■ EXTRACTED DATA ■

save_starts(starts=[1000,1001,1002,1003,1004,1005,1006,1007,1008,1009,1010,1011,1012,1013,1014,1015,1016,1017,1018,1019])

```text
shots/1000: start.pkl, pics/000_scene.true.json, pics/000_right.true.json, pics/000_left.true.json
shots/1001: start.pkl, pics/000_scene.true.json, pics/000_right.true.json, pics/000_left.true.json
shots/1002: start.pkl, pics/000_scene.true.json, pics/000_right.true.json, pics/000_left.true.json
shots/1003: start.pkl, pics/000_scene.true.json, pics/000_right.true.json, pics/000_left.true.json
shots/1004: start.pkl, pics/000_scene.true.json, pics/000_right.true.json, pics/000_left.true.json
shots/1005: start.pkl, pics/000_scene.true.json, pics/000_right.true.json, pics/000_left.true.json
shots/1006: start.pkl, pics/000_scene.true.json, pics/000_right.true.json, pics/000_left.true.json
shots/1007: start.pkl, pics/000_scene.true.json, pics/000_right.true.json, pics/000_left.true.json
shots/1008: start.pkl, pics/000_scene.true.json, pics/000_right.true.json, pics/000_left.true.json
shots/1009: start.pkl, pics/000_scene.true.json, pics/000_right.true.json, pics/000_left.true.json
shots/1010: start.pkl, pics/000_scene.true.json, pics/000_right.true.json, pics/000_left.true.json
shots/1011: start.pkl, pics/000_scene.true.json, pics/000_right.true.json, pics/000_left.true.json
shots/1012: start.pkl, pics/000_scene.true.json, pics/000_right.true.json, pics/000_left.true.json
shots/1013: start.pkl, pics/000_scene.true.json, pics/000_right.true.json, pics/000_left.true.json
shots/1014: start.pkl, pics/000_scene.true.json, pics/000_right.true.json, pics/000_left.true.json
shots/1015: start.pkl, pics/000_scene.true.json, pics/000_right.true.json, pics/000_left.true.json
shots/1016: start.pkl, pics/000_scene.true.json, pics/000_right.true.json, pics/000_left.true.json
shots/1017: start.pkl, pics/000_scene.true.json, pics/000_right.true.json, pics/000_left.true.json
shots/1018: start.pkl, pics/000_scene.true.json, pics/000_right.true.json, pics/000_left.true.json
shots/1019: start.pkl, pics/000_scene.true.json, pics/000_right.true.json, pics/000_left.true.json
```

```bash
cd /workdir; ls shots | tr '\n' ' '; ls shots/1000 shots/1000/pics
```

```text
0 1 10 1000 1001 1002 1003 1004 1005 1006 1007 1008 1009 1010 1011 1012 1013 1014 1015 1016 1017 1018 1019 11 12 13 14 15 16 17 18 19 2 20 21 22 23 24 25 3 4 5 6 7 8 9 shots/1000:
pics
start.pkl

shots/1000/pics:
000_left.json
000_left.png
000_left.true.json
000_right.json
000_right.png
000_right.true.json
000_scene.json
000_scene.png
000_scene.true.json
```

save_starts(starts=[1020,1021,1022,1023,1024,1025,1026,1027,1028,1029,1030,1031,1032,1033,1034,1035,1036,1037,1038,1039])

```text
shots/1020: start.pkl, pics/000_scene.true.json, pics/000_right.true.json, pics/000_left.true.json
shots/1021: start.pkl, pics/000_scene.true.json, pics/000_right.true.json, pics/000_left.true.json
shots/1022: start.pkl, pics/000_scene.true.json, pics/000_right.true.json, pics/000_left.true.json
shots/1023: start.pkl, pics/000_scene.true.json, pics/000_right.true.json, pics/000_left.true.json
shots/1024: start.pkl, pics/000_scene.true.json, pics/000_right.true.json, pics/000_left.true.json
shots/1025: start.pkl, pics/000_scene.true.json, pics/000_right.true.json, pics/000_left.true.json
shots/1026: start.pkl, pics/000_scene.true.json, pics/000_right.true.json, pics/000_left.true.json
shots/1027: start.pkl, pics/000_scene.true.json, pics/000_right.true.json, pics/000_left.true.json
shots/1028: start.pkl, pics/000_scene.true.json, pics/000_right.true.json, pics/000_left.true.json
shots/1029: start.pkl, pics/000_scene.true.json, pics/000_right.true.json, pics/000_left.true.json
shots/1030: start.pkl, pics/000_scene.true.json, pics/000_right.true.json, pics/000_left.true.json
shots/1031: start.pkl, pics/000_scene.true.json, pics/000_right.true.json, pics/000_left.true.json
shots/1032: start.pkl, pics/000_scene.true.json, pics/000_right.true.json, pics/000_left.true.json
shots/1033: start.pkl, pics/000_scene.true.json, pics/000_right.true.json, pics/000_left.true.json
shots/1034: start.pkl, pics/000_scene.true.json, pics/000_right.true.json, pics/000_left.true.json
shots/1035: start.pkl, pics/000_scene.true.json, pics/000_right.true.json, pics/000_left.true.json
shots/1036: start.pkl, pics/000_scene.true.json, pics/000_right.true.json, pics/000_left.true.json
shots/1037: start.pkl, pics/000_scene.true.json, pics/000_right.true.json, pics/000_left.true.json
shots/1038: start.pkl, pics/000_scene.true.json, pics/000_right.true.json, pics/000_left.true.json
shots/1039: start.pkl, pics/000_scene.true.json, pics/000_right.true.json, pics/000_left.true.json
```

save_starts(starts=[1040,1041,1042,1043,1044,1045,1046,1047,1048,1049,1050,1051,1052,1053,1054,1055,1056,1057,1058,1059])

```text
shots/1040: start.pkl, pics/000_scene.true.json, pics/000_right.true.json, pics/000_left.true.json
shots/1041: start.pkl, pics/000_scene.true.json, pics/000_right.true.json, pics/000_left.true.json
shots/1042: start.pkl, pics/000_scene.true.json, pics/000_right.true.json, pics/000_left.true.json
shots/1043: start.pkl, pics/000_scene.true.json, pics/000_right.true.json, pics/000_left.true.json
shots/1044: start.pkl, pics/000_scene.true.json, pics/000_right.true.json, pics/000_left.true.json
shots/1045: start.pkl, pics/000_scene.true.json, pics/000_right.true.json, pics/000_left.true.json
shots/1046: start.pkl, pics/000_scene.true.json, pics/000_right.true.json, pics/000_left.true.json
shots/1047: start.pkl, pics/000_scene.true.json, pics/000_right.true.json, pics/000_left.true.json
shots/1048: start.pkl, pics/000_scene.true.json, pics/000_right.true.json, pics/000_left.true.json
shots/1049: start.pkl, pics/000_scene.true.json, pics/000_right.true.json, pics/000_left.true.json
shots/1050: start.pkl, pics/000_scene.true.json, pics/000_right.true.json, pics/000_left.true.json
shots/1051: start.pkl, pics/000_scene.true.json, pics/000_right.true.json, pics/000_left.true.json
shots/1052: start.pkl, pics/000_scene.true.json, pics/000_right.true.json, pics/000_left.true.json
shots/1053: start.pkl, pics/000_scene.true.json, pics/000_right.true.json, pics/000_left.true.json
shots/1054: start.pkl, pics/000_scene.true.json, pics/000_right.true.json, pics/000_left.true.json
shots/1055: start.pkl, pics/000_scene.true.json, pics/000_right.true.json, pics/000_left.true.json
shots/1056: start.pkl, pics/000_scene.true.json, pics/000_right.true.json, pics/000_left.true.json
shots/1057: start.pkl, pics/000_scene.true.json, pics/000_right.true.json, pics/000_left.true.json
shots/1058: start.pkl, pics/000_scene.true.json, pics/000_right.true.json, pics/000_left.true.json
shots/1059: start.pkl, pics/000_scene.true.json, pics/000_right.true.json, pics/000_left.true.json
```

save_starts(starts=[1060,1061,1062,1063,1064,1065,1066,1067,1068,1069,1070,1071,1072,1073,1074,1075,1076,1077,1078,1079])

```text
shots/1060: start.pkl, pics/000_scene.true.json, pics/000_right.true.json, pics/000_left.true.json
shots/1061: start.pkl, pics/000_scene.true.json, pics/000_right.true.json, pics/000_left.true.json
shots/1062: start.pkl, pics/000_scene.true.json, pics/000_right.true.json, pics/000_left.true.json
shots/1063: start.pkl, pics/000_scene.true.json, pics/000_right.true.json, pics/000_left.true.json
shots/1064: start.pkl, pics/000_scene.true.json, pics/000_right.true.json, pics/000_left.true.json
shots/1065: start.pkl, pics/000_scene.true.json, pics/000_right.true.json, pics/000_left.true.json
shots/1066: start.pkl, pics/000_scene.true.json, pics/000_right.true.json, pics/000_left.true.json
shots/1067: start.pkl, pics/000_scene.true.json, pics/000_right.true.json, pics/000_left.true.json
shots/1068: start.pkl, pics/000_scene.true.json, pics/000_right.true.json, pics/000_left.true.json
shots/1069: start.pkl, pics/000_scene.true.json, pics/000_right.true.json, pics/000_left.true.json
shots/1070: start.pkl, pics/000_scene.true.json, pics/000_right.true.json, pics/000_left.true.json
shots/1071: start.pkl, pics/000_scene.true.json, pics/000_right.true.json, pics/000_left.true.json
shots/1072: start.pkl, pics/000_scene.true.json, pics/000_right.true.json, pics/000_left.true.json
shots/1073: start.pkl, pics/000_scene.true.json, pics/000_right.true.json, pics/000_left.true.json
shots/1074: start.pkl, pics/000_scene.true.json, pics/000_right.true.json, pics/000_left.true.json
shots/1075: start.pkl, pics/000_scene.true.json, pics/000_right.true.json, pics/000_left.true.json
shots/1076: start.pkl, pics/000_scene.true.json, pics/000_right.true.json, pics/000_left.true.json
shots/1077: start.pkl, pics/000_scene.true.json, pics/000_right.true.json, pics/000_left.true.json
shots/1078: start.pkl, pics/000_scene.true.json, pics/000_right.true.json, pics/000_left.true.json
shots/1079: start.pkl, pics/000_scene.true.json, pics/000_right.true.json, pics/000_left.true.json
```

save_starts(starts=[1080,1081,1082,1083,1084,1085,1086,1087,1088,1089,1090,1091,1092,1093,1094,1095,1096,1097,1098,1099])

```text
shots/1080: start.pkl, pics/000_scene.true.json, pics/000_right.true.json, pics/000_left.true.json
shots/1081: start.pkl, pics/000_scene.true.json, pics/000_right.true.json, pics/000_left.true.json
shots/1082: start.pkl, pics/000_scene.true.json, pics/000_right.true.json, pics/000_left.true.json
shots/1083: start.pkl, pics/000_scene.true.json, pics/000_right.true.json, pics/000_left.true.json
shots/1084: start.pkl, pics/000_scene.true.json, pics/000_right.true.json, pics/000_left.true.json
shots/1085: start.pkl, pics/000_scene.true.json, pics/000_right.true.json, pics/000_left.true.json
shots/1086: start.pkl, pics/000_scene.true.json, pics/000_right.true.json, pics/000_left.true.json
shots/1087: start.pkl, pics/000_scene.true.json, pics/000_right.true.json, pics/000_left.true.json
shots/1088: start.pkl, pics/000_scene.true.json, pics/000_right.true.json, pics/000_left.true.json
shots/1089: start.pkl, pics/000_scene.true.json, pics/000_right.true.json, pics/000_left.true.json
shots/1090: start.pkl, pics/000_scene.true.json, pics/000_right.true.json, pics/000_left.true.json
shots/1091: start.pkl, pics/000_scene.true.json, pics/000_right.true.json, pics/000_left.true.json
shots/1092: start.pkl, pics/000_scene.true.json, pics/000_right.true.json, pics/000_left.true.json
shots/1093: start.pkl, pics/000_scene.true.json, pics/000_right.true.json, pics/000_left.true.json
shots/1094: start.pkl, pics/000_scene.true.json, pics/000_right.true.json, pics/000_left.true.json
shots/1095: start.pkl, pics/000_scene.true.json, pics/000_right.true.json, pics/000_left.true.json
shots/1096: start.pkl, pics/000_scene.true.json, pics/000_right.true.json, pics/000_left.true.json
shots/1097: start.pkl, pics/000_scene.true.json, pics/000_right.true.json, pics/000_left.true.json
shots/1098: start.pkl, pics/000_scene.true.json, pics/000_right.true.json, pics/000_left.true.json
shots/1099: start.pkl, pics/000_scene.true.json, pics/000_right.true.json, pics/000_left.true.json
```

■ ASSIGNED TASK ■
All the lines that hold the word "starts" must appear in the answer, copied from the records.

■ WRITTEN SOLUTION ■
save_starts(starts=[1000,1001,1002,1003,1004,1005,1006,1007,1008,1009,1010,1011,1012,1013,1014,1015,1016,1017,1018,1019])
save_starts(starts=[1020,1021,1022,1023,1024,1025,1026,1027,1028,1029,1030,1031,1032,1033,1034,1035,1036,1037,1038,1039])
save_starts(starts=[1040,1041,1042,1043,1044,1045,1046,1047,1048,1049,1050,1051,1052,1053,1054,1055,1056,1057,1058,1059])
save_starts(starts=[1060,1061,1062,1063,1064,1065,1066,1067,1068,1069,1070,1071,1072,1073,1074,1075,1076,1077,1078,1079])
save_starts(starts=[1080,1081,1082,1083,1084,1085,1086,1087,1088,1089,1090,1091,1092,1093,1094,1095,1096,1097,1098,1099])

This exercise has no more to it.